Damaging the vegan brand
For all my concerns about the provenance of the meat we eat, there’s one thing that puts me clean off veganism. And that’s the latest stunt from one follower of that diet/lifestyle: human branding.
In London, a vegan named Becky Folkard – who likens herself to a suffragette – plans to brandish a burning iron and stamp three human volunteers with it in March, to protest at a treatment that, according to farming representatives, hasn’t been carried out on animals for years.
But never mind that. Folkard says if just one person researches a vegan lifestyle because of it, “it will have been worth it”.
Funnily enough, she has no plans to volunteer for branding herself.
O'Reilly is a real hero in the Armstrong saga
The motivation behind Lance Armstrong’s public purging of his guilt to Oprah Winfrey became more overt following the second interview last week, in which he said he “selfishly” hoped the TV confessional would prompt the anti-doping agency Usada to lift its ban.

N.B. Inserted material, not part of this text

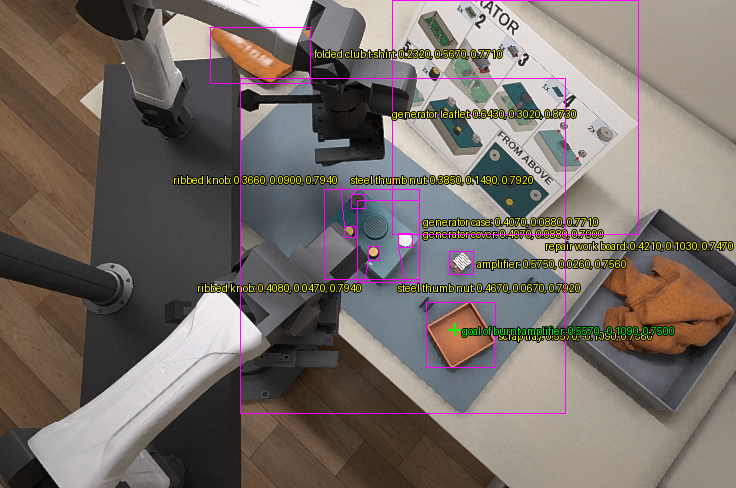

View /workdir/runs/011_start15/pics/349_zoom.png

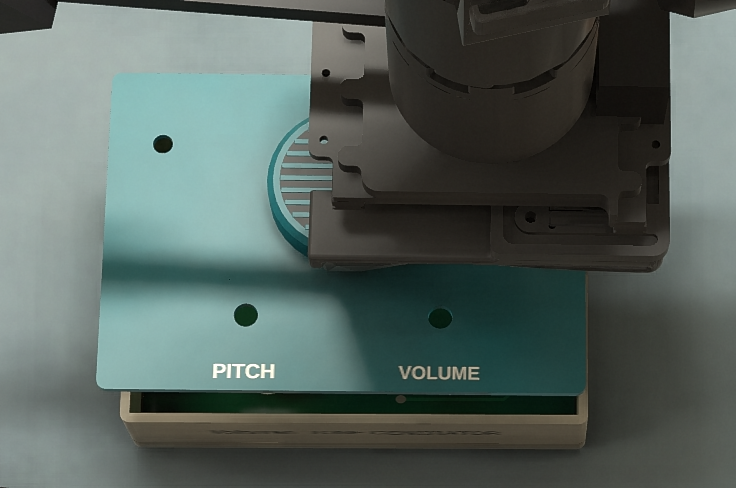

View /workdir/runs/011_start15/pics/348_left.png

Sports audiences can be surprisingly forgiving – some people will always turn out to see talent in action, even if it is talent that has been massively, grievously compromised. (They may not buy the jersey he’s wearing, though.)
So yes, it is possible fans might, in time, choose to overlook the systematic doping; the barefaced lies; the spectacular hubris; and even the participation in the destruction of a sport he insists he loves. But I’m not so sure his image will ever recover from the fact that he used the word “whore” about one of his accusers, Irish woman Emma O’Reilly.
There is something particularly stark and violent about that word; a man who would use it about a former colleague who is one of several who has blown the whistle on him cannot be much of a man at all.
Speaking to BBC radio this week, O’Reilly said she was considering legal action against him.
“In this day and age women should not be spoken to, and spoken about in the way he did.”
But then she added: “I also feel that one of the options I should examine is just leave this and get on with my life . . . I think a bit of compassion should be shown. Maybe give him a chance, let him show true contrition.”
Whatever she decides, O’Reilly is a greater hero than he ever was.